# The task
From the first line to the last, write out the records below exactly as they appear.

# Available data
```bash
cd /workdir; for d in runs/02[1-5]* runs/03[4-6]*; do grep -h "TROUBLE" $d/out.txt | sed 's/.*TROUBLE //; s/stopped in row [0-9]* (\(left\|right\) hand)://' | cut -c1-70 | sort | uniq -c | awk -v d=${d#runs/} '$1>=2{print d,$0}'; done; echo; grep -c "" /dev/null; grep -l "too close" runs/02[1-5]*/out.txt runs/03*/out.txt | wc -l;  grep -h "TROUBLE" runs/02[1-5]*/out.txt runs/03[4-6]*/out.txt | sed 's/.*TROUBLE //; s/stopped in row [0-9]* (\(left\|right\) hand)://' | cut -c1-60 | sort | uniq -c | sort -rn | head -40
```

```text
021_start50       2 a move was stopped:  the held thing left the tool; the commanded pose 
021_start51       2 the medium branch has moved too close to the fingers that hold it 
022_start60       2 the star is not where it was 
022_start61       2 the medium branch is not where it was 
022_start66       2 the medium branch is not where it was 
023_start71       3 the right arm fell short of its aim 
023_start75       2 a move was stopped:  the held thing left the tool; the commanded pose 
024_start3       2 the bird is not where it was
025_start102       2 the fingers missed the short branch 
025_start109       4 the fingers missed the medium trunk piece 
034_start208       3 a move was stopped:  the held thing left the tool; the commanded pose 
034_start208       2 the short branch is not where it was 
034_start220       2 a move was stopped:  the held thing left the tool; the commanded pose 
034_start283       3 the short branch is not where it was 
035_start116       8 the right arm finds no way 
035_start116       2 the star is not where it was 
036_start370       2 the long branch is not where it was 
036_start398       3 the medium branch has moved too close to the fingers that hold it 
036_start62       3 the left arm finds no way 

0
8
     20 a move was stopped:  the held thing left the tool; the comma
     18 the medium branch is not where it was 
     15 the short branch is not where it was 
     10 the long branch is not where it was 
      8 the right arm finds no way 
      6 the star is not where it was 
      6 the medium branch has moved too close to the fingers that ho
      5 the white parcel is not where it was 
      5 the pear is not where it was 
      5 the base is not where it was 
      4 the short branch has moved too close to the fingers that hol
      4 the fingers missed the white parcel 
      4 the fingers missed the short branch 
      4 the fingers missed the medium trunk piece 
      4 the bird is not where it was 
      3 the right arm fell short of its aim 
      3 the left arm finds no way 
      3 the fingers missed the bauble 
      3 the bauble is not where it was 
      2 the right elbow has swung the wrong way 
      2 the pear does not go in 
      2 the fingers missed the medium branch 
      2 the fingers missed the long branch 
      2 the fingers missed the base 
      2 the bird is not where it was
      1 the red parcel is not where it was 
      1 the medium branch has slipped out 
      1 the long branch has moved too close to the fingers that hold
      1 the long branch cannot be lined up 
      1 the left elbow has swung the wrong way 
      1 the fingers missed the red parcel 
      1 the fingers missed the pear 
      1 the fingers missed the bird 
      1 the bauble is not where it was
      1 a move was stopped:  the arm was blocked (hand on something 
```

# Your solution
```bash
cd /workdir; for d in runs/02[1-5]* runs/03[4-6]*; do grep -h "TROUBLE" $d/out.txt | sed 's/.*TROUBLE //; s/stopped in row [0-9]* (\(left\|right\) hand)://' | cut -c1-70 | sort | uniq -c | awk -v d=${d#runs/} '$1>=2{print d,$0}'; done; echo; grep -c "" /dev/null; grep -l "too close" runs/02[1-5]*/out.txt runs/03*/out.txt | wc -l;  grep -h "TROUBLE" runs/02[1-5]*/out.txt runs/03[4-6]*/out.txt | sed 's/.*TROUBLE //; s/stopped in row [0-9]* (\(left\|right\) hand)://' | cut -c1-60 | sort | uniq -c | sort -rn | head -40
```

```text
021_start50       2 a move was stopped:  the held thing left the tool; the commanded pose 
021_start51       2 the medium branch has moved too close to the fingers that hold it 
022_start60       2 the star is not where it was 
022_start61       2 the medium branch is not where it was 
022_start66       2 the medium branch is not where it was 
023_start71       3 the right arm fell short of its aim 
023_start75       2 a move was stopped:  the held thing left the tool; the commanded pose 
024_start3       2 the bird is not where it was
025_start102       2 the fingers missed the short branch 
025_start109       4 the fingers missed the medium trunk piece 
034_start208       3 a move was stopped:  the held thing left the tool; the commanded pose 
034_start208       2 the short branch is not where it was 
034_start220       2 a move was stopped:  the held thing left the tool; the commanded pose 
034_start283       3 the short branch is not where it was 
035_start116       8 the right arm finds no way 
035_start116       2 the star is not where it was 
036_start370       2 the long branch is not where it was 
036_start398       3 the medium branch has moved too close to the fingers that hold it 
036_start62       3 the left arm finds no way 

0
8
     20 a move was stopped:  the held thing left the tool; the comma
     18 the medium branch is not where it was 
     15 the short branch is not where it was 
     10 the long branch is not where it was 
      8 the right arm finds no way 
      6 the star is not where it was 
      6 the medium branch has moved too close to the fingers that ho
      5 the white parcel is not where it was 
      5 the pear is not where it was 
      5 the base is not where it was 
      4 the short branch has moved too close to the fingers that hol
      4 the fingers missed the white parcel 
      4 the fingers missed the short branch 
      4 the fingers missed the medium trunk piece 
      4 the bird is not where it was 
      3 the right arm fell short of its aim 
      3 the left arm finds no way 
      3 the fingers missed the bauble 
      3 the bauble is not where it was 
      2 the right elbow has swung the wrong way 
      2 the pear does not go in 
      2 the fingers missed the medium branch 
      2 the fingers missed the long branch 
      2 the fingers missed the base 
      2 the bird is not where it was
      1 the red parcel is not where it was 
      1 the medium branch has slipped out 
      1 the long branch has moved too close to the fingers that hold
      1 the long branch cannot be lined up 
      1 the left elbow has swung the wrong way 
      1 the fingers missed the red parcel 
      1 the fingers missed the pear 
      1 the fingers missed the bird 
      1 the bauble is not where it was
      1 a move was stopped:  the arm was blocked (hand on something 
```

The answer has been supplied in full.